MARX E AS RELIGIÕES

Quando se recorda Marx muitos religiosos se assustam. Ele é um dos críticos considerados mais virulentos das religiões. É universalmente conhecida sua declaração de que “a religião é o ópio do povo”. Além disto, descrevendo a exploração dos trabalhadores proletarizados em meados do séc. XIX, mostra as opressões no mundo do trabalho no início da industrialização dos países europeus. Para explicar o sofrimento e as injustiças causadas por estas opressões, Marx explica que estas opressões correspondem a correntes (de escravidão) que oprimem aos trabalhadores. E o que fazem as religiões? Em vez de denunciarem estas correntes e ensinarem aos homens a se libertarem de suas algemas, plantam flores que encobrem as misérias da opressão. Estas flores, isto é, os ensinamentos religiosos consoladores, que prometem o paraíso na outra vida, como que anestesiam o instinto de revolta dos trabalhadores frente às injustiças dos donos do pode econômico capitalista. Desta forma, novamente, as religiões alienam os trabalhadores frente à sua realidade de injustiças e opressão.
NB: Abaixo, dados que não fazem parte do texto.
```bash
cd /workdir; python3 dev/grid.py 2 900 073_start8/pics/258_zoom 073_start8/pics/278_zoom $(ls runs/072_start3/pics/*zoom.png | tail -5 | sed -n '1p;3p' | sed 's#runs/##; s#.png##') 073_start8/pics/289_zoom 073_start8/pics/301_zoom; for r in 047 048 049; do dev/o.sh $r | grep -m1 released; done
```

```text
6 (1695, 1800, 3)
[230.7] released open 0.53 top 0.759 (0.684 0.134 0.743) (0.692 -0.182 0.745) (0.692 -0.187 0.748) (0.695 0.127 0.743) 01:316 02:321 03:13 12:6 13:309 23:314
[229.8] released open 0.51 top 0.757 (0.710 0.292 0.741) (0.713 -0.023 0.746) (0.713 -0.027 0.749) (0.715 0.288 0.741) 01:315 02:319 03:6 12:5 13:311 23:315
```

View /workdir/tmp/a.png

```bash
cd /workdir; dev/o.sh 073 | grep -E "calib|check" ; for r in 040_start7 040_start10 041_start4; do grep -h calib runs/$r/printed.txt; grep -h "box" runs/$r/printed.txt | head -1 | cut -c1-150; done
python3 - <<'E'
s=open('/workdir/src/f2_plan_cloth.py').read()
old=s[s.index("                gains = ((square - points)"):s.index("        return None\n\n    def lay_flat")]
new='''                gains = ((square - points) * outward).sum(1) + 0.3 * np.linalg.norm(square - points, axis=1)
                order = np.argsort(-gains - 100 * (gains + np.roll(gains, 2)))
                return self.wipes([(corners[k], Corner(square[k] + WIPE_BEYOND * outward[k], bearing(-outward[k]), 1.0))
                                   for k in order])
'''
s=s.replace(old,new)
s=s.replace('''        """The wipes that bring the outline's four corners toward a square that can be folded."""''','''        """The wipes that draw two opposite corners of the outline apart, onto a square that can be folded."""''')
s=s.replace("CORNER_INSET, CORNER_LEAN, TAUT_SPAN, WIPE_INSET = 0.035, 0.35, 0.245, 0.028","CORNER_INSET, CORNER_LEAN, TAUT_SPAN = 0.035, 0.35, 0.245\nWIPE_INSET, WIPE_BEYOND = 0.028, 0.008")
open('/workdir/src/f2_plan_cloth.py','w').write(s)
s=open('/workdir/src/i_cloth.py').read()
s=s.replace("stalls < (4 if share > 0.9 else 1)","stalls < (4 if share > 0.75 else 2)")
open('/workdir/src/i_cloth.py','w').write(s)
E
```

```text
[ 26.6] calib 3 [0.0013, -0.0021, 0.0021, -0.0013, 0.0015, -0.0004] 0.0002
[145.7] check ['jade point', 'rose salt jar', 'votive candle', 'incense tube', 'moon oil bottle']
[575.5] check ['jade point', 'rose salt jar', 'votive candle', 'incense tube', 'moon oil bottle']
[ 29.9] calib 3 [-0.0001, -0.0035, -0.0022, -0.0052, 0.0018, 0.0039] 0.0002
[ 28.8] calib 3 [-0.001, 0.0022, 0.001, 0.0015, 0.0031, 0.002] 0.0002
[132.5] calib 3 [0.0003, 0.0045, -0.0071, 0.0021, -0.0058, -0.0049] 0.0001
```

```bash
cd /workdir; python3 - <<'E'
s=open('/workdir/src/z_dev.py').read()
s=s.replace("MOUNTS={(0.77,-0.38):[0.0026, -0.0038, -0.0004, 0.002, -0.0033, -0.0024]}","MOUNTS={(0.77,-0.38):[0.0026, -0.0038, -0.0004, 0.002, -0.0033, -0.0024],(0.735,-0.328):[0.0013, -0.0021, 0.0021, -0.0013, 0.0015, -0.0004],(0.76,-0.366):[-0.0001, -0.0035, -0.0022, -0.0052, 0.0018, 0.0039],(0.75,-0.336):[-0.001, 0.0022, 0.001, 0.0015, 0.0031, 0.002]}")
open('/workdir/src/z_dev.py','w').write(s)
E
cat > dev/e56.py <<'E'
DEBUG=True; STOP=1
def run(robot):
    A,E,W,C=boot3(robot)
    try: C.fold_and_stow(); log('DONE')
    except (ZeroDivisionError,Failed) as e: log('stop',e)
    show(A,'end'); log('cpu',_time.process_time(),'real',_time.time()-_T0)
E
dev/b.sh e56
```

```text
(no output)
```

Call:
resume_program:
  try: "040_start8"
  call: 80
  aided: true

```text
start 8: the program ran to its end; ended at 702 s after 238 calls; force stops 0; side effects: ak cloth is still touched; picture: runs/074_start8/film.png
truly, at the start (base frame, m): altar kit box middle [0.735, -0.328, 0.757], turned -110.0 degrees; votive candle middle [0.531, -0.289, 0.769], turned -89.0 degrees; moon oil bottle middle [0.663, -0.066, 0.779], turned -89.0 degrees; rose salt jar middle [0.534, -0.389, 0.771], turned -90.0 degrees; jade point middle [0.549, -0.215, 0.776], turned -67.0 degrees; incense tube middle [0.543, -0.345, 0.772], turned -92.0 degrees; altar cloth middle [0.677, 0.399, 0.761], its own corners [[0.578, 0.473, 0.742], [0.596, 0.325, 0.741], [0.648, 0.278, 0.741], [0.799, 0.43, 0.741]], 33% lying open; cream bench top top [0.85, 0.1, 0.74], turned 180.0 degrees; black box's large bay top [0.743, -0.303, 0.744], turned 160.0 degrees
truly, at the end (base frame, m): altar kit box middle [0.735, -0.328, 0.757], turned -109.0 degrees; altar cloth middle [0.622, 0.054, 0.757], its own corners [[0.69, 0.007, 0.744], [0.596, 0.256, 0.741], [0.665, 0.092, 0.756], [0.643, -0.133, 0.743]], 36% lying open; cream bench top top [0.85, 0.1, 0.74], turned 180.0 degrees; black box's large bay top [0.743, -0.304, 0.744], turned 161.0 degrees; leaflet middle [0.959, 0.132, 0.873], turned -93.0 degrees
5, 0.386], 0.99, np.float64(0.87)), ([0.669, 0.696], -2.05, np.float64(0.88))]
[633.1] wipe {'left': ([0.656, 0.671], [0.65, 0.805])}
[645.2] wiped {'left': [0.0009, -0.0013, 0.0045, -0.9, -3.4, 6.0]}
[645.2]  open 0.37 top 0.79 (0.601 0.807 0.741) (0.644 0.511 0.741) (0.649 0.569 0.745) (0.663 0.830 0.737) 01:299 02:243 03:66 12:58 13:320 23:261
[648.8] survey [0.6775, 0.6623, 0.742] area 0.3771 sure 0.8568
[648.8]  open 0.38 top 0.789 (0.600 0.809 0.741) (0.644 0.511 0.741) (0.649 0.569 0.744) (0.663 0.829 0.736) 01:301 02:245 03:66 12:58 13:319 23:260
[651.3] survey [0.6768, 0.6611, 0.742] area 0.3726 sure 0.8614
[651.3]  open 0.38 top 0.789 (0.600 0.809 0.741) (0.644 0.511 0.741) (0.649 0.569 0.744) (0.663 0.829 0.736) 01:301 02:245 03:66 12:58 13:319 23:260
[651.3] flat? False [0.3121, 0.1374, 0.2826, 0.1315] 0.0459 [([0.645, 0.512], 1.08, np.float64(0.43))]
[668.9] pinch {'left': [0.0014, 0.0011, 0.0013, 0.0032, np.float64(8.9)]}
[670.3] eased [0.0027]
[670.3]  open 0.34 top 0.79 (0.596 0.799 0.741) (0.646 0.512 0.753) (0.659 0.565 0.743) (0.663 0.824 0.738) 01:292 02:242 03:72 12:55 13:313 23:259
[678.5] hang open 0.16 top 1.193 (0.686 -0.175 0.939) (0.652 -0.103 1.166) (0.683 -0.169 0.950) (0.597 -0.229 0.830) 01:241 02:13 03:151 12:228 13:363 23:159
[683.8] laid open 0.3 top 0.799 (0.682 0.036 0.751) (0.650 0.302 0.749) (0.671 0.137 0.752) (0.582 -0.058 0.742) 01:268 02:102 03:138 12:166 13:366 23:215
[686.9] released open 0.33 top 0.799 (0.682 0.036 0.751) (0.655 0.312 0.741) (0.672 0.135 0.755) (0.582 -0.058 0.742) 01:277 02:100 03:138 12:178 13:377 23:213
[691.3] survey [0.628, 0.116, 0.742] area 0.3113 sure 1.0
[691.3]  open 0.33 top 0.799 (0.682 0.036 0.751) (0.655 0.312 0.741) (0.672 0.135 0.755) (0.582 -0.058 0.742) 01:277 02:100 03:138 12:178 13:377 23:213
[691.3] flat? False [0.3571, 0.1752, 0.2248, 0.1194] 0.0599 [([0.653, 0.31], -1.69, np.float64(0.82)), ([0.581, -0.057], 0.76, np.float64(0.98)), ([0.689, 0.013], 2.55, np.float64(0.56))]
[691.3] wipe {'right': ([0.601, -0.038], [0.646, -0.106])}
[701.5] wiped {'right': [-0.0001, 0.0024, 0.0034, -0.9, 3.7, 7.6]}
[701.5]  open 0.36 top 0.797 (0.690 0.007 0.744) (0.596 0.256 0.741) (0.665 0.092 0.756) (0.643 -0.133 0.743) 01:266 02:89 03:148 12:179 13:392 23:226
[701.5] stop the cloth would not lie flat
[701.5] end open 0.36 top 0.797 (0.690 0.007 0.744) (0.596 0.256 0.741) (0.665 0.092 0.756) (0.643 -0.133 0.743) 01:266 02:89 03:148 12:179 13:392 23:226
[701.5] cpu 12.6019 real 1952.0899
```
Mesmo com esta compreensão, Marx não se transforma simplesmente num antireligioso ou ateu militante. Está ciente de que não adianta arrancar as flores que recobrem as correntes. Pois, sem as flores, as correntes da opressão ainda seriam mais cruéis e desumanas, já que privariam os trabalhadores de suas imaginárias ilusões de fuga da realidade e refúgio na esperança de um paraíso, sem opressões e injustiças, depois desta vida neste vale de lágrimas. Marx confia que as formas de alienação religiosa recuariam automaticamente na medida em que o homem conseguisse quebrar as algemas que o acorrentam.

Para compreender bem Marx, é preciso situá-lo em seu tempo. O que ele propriamente critica é a expressão religiosa de seu mundo cultural, quando imperadores e reis, em nome da religião, justificavam o seu poder e o poder econômico da burguesia, dona dos meios de produção. No mundo do trabalho ainda não havia leis, nem respeito humanitário. Vigoravam as leis da selva, os mais fortes se impondo e desejando que os mais fracos perecessem. A maioria da população era ignorante, sem acesso à educação e às escolas. Em um tal mundo as religiões, que em geral se situavam ao lado dos poderosos, tinham campo aberto para pregarem o conformismo e a fé esperançosa em um Deus milagreiro que os libertaria desta vida de misérias terrenas num céu pleno de felicidades. A crítica marxiana à religião situa-se, portanto, especialmente na forma como a religião era pregada ao povo: pessimismo na capacidade de o homem organizar seu mundo com justiça; esperança constante em milagres divinos; conformismo com a situação de miséria; submissão a autoridades corruptas e tirânicas; suspeita em relação às capacidades cognitivas da razão; indiferença em relação à falta de escolaridade do povo. A filosofia e a consciência crítica eram vistas como prostitutas da fé. Grande parte dos pregadores rebaixava o maior valor com que Deus presenteou o homem: a razão. De forma irresponsável ocultam ao povo uma parte fundamental da teologia dos Apóstolos Pedro e Paulo, que ensinam: O homem deve ser capaz de dar razões de sua fé; o culto deve ser racional; aquilo que podemos conhecer do Deus invisível está manifesto no mundo visível. E se olharmos para alguns dos aspectos da crítica marxiana às religiões, Marx continua muito atual em nosso tempo. Basta observarmos algumas propostas de vida religiosa na televisão para nos convencermos de que, nunca como hoje, a humanidade necessita de outros pensadores com o vigor das críticas marxianas a certas pregações religiosas.